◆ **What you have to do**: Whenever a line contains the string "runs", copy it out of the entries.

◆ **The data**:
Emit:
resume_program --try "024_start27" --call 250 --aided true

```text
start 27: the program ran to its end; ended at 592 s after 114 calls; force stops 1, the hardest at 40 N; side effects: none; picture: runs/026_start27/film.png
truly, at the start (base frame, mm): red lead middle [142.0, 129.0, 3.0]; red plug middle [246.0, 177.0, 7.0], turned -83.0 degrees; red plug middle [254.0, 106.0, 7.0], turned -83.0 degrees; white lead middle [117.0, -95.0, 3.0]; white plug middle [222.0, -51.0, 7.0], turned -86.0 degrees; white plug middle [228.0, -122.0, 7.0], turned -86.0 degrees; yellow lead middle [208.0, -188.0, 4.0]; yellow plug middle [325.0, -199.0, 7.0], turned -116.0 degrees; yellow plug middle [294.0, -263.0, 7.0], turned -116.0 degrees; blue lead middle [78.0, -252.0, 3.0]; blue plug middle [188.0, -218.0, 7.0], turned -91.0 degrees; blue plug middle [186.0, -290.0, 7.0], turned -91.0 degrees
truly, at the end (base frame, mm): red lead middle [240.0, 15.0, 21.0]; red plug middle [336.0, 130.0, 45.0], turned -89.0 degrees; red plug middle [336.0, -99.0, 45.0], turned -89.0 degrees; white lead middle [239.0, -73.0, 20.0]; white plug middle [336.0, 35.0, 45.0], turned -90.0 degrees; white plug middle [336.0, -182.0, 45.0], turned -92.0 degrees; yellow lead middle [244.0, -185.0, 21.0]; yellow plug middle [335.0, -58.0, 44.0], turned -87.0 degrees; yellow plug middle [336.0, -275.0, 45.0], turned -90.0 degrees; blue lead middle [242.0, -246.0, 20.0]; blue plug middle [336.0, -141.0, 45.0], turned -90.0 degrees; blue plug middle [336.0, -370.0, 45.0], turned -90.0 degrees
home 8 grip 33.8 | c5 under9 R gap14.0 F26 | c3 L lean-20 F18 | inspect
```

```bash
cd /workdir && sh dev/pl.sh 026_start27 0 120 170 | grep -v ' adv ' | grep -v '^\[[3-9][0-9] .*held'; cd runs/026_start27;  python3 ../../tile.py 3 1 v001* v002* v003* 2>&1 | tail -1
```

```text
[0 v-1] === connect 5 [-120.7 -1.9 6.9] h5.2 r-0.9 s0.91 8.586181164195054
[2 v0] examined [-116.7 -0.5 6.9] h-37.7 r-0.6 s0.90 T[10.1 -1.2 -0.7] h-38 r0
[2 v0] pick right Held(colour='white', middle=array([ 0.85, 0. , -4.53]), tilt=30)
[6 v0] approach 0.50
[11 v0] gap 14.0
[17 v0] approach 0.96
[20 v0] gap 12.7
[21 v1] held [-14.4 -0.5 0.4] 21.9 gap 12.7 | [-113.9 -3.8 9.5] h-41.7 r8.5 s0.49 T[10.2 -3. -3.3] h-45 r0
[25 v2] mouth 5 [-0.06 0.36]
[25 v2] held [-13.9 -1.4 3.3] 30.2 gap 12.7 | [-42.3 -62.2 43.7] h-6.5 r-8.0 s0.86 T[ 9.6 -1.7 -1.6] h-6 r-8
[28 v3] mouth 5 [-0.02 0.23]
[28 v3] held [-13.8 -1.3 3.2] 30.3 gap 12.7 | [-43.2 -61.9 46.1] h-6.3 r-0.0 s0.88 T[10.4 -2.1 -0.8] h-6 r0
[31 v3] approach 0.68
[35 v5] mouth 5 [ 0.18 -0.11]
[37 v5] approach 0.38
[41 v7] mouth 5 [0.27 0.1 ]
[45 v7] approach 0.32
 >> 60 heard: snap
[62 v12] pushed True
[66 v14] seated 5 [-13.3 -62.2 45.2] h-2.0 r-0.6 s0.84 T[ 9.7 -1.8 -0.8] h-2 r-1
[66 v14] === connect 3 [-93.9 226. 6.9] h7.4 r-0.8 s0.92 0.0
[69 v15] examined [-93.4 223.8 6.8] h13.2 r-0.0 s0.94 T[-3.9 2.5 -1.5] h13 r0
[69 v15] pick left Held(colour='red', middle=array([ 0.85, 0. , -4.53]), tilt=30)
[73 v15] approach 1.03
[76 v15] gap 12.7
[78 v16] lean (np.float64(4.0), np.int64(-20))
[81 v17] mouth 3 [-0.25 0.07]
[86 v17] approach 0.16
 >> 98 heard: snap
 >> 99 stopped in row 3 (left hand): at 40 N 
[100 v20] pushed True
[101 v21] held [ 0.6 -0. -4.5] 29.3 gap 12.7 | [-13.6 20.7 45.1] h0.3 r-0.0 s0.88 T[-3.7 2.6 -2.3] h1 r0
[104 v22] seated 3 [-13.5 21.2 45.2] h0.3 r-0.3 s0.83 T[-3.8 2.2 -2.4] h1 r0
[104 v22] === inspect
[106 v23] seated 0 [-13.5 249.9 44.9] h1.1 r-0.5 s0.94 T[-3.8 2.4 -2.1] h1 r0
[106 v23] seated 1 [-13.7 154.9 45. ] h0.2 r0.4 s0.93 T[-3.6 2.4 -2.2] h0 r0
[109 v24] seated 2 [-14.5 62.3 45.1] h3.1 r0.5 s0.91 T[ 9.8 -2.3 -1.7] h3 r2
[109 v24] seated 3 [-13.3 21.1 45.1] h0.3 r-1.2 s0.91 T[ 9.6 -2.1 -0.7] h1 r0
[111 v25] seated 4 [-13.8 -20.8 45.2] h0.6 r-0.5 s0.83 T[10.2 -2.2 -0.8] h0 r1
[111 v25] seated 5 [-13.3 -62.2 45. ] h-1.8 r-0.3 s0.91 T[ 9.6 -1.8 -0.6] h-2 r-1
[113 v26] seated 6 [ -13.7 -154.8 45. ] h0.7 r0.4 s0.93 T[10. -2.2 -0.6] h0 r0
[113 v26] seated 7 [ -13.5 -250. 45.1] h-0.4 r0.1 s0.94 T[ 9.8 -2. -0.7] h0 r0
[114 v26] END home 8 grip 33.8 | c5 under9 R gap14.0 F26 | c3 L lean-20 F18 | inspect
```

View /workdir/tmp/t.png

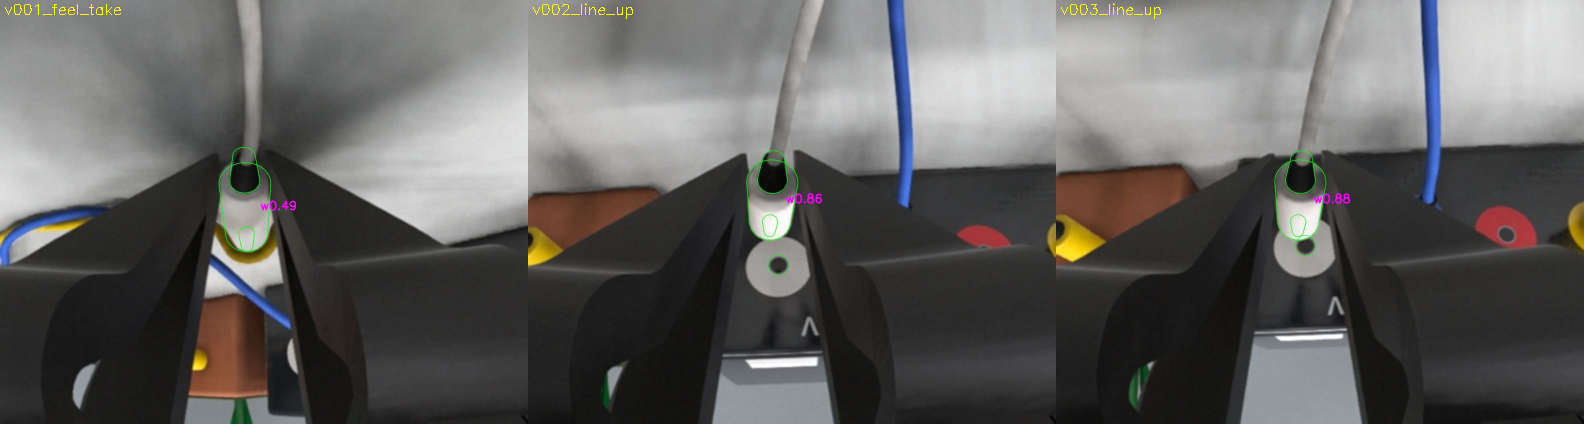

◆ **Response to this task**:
start 27: the program ran to its end; ended at 592 s after 114 calls; force stops 1, the hardest at 40 N; side effects: none; picture: runs/026_start27/film.png
cd /workdir && sh dev/pl.sh 026_start27 0 120 170 | grep -v ' adv ' | grep -v '^\[[3-9][0-9] .*held'; cd runs/026_start27;  python3 ../../tile.py 3 1 v001* v002* v003* 2>&1 | tail -1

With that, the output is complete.